Le roman à l’époque de Marivaux
Au XVIIe on trouvait deux formes de « roman » : le roman baroque, touffu et à tiroirs (roman pastoral avec des conversations galantes sur l’amour, et roman héroïque avec des situations et des personnages extraordinaires) et la nouvelle historique, avec des personnages appartenant à la réalité historique, une intrigue simplifiée (une trame unique) et une analyse psychologique qui prenait le pas sur le récit d’aventures). Enfin il y avait une forme parodique, c’était le roman comique (burlesque) où la réalité était prosaïque et la vérité triviale et comique.

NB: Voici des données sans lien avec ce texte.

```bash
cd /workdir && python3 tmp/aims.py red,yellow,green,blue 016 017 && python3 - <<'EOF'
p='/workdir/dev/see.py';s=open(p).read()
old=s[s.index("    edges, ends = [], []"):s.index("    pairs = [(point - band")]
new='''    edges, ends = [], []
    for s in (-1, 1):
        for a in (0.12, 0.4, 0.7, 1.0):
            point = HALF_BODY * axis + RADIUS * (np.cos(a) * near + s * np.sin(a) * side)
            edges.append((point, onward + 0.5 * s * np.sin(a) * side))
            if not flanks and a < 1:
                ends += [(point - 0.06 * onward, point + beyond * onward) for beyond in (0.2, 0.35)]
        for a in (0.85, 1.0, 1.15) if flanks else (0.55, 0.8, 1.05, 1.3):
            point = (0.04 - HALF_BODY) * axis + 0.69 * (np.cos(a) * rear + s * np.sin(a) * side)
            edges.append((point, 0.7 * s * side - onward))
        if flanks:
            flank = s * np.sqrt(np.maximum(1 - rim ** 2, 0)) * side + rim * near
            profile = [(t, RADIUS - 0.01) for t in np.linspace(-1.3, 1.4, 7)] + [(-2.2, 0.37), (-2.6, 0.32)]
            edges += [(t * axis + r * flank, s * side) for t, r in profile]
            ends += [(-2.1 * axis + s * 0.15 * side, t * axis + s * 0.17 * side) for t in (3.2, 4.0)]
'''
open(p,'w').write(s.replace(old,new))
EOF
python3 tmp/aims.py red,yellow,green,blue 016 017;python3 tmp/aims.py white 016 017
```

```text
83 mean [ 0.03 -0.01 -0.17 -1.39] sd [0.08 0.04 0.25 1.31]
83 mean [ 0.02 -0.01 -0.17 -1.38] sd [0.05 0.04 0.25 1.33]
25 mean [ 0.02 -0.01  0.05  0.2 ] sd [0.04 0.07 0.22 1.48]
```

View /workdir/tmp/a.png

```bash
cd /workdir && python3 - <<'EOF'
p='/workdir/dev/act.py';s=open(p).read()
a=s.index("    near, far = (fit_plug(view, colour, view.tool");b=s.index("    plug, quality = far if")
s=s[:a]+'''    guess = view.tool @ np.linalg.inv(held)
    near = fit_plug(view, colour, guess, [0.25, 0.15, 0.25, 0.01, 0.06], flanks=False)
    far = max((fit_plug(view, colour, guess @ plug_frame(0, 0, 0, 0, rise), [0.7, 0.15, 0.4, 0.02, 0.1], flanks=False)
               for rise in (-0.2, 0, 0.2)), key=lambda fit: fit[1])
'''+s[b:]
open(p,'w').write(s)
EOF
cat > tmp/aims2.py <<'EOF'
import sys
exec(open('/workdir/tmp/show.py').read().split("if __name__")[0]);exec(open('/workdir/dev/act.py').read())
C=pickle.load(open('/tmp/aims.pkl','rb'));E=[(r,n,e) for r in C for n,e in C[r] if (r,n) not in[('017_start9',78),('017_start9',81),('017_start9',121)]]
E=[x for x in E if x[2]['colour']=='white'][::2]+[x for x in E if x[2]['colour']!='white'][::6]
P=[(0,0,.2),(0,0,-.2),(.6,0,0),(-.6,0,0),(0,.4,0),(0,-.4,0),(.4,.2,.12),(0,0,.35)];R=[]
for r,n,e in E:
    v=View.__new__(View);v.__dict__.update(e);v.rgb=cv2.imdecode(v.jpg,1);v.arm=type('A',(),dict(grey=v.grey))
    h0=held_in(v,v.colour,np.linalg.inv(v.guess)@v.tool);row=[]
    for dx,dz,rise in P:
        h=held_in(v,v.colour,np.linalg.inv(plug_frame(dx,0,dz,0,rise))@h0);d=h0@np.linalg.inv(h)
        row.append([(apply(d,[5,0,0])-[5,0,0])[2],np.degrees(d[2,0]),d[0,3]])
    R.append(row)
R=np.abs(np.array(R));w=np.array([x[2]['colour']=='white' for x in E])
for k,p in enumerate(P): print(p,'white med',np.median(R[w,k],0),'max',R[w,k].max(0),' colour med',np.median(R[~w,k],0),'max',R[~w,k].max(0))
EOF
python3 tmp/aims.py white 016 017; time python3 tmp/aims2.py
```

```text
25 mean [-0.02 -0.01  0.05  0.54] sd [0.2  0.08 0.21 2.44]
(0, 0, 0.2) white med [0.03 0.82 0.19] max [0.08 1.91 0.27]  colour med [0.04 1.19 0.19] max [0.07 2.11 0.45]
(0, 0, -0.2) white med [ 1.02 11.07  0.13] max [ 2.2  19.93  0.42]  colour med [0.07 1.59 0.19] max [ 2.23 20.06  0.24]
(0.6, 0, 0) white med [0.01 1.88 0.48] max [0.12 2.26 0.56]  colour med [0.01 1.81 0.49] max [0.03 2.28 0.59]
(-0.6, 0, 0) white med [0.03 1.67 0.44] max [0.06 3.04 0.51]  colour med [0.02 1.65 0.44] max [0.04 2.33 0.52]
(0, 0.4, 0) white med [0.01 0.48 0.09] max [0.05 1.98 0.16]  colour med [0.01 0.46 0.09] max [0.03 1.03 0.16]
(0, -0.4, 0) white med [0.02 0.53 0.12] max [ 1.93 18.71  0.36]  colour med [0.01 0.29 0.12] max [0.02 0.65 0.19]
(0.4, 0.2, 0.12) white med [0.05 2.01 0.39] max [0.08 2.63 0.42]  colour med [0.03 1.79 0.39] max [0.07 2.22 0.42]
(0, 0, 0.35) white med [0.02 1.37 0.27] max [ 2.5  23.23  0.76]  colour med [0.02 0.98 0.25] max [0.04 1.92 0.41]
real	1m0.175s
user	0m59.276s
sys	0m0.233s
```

Au XVIIIe, on méprise ce genre hérité du siècle précédent : une littérature de femmes, frivole, immorale et pleine d’invraisemblances. On va avoir tendance par conséquent à transformer le roman en genre vrai qui raconte comment l’individu (et non pas le noble, qui par définition n’a pas d’histoire, sinon celle de sa lignée) peut faire sa place dans une société en pleine évolution . C’était du reste être conforme au goût de la classe dominante, c’est-à-dire, de la bourgeoisie, dont le seul « héroïsme » était celui du quotidien.
Ce souci de vraisemblance d’autre part explique qu’on privilégie le Roman-mémoire à la première personne ; il se donne comme un récit vrai et non une fiction (d’où le procédé fréquent d’un manuscrit retrouvé…que l’auteur n’a fait que publier). Et donc le narrateur ne sera jamais omniscient, ce qui entraîne des zones d’ombre, parce qu’à l’inverse du narrateur extra-diégétique qui peut nous éclairer sur l’ensemble des personnages, ici le narrateur, Je, est toujours présent et tout-puissant, c’est le seul sujet, tout le reste dépend de son regard (cf. J. Rousset, Narcisse romancier) et de la limitation de ce regard. Donc tous les autres personnages ne sont plus que des objets. Dans La vie de Marianne, on ne saura par exemple jamais la vérité sur les sentiments de Valville). Mais nous verrons comme le fait d’être finalement le seul « sujet » est important et décisif dans l’objectif de Marianne. Cependant, comme chez Marivaux, la prise de conscience claire de ce qu’on est se fait toujours a posteriori, il y aura une distance entre celle qui raconte et la Marianne héroïne décrite, et donc on retrouve, dans ce système narratif, la distance, mais sur un autre plan, entre la narratrice et les autres personnages. Pour résumer quand la narratrice s’efface et que Marianne est l’actrice principale, il y a représentation de l’autre à travers les signes qu’il émet, et quand la narratrice analyse ses réactions passées, c’est l’introspection qui préside à la connaissance de soi, et le maximum de lumière est projeté sur le moi (surtout s’agissant d’une coquette comme Marianne).